Four lawsuits challenging the entire development program remain active. Though a federal judge late Tuesday declined to issue an injunction delaying Wednesday’s sale, she noted that the cases could be resolved before any on-the-ground work starts.

Despite the low winning bids, BLM officials in Alaska deemed Wednesday’s sale a success.

“That we had the participation that we had was a success,” said BLM Alaska State Director Chad Padgett said in a news conference that followed the bid opening.

“I’m excited that we’re going to be able to work closely with a state entity, and we’ll see what happens down the road.”

Kevin Pendergast, BLM’s deputy state director for resources, said that merely holding the sale was a mark of success.

“We followed a defensible and robust NEPA (National Environmental Protection Act) process to get to this point,” Pendergast said in the news conference. The BLM overcame “a number of hurdles and gotten to the point where we’re able to execute the first-ever lease sale, had a number of bidders showing interest in competing in that.
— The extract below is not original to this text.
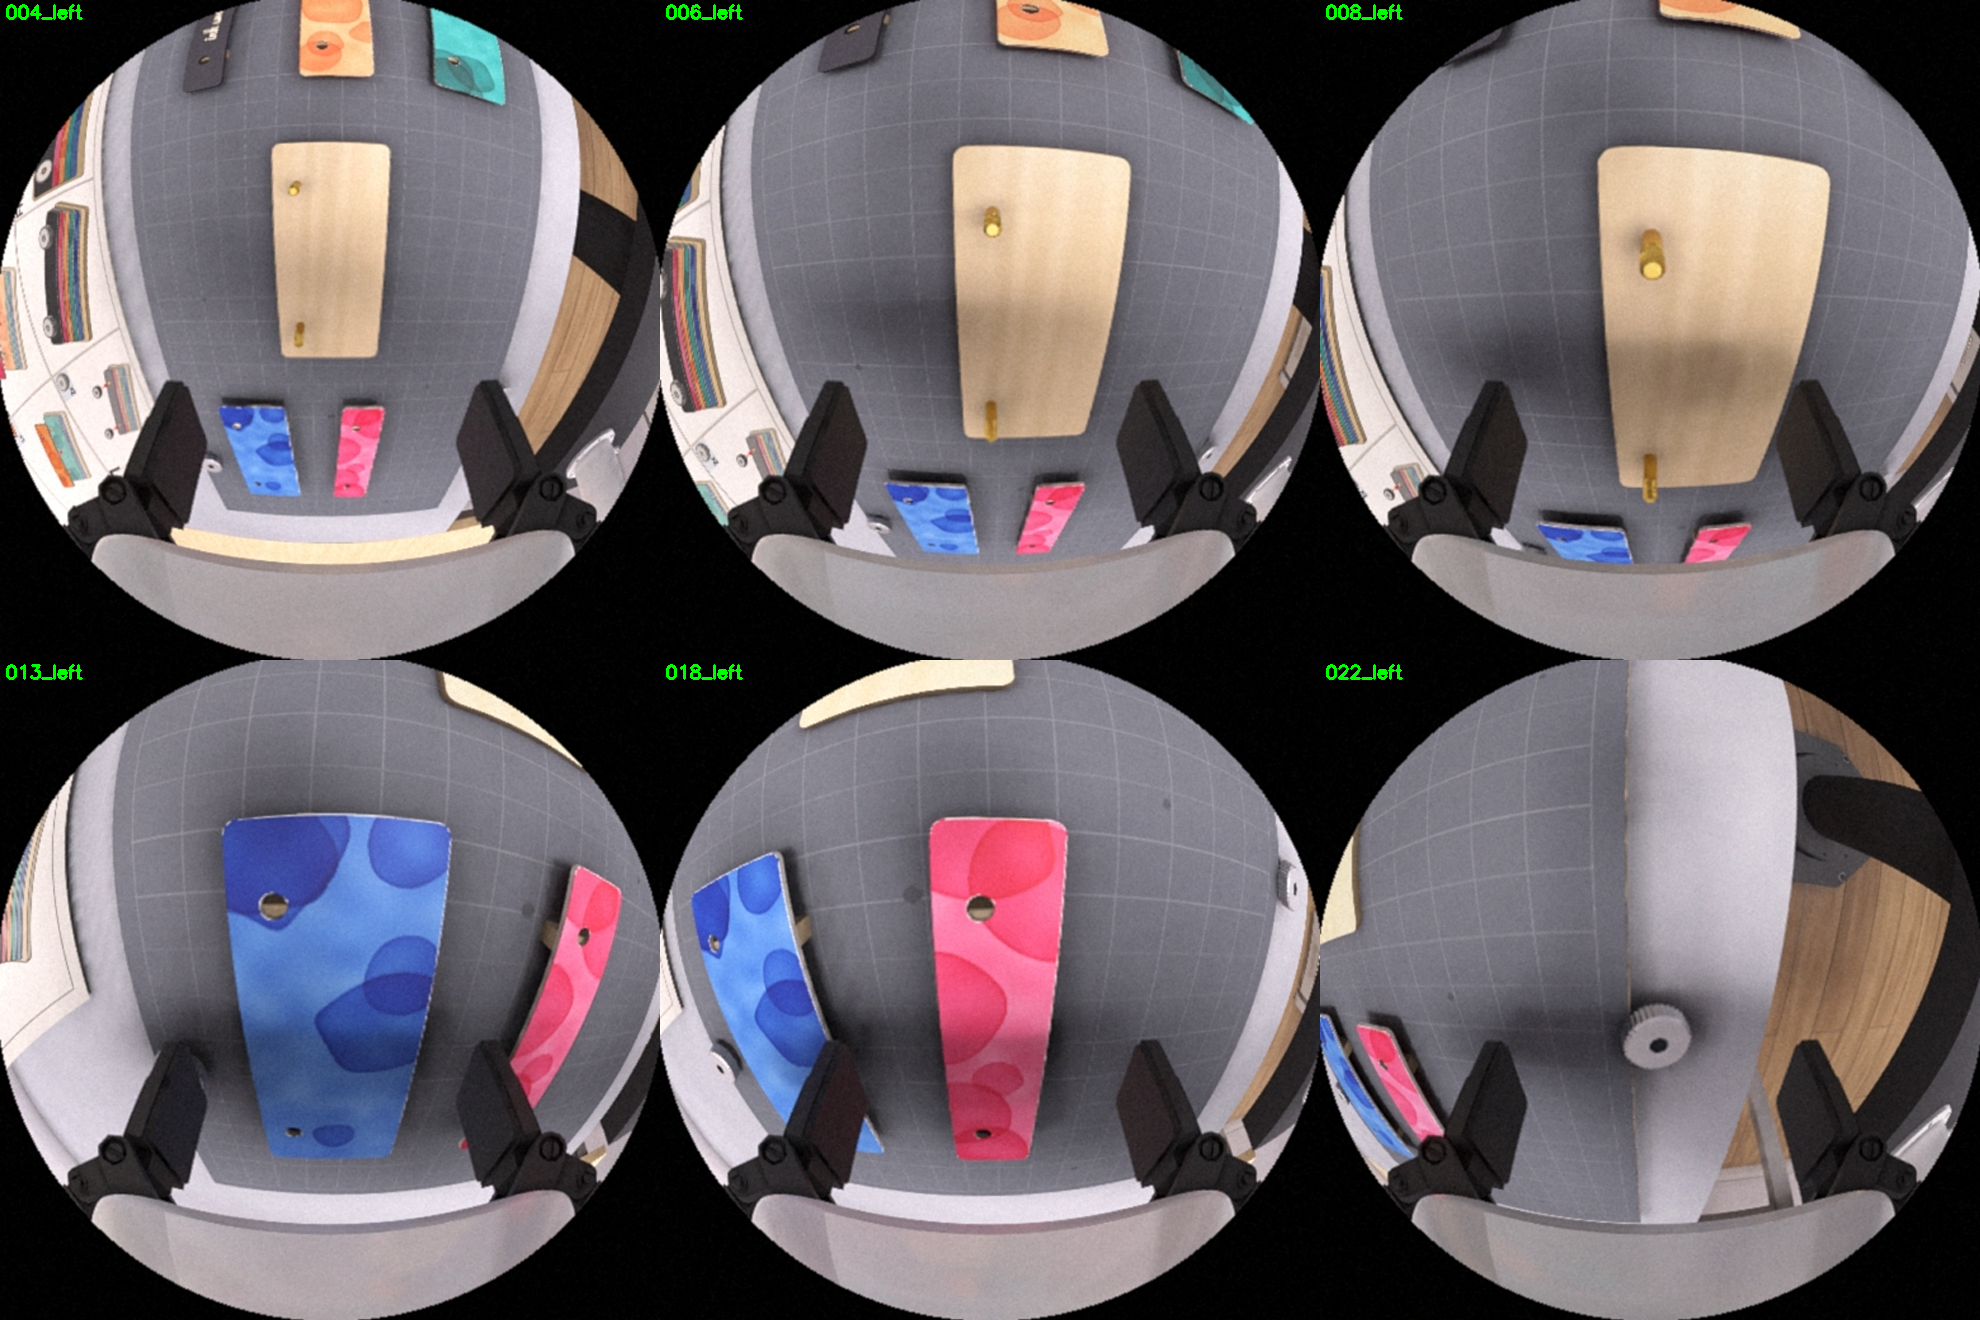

So all of those things are a success from our perspective.”

Padgett and Pendergrast incorrectly asserted that Tuesday’s court order upheld the environmental review process that led to the lease sale. That order was limited to the question of whether a preliminary injunction or temporary restraining order should be issued. Decisions on the merits of the legal complaints are yet to come.

U.S. District Court Judge Sharon Gleason, in her order denying the injunction, noted that BLM’s most optimistic and aggressive scenario envisions exploration occurring within two years of the lease sale, and that those on-the-ground activities would require further environmental review.

“These facts lower the likelihood that any such activities would occur in the immediate future before the Court issues a ruling on the merits,” she said in her order.

“However, should BLM approve ground-disturbing activities at the Coastal Plain before the Court determines the merits of Plaintiffs’ challenges, Plaintiffs may seek preliminary injunctive relief related to those activities,” Gleason added.

The organizations opposing ANWR development vowed to continue their fight.

“This administration’s insistence on holding this lease sale in the final weeks of its term is a desperate act of violence toward Indigenous ways of life,” Bernadette Demientieff, executive director of the Gwich’in Steering Committee, said in a statement.

“The Gwich’in Nation has fought this process every step of the way. No amount of money is worth more than our way of life, and we will continue to stand up against anyone who attempts to harm the calving grounds, as our ancestors did for generations before us. We have the strength of generations of love and prayer supporting us, and that is far stronger than this administration’s greed. We will not back down.”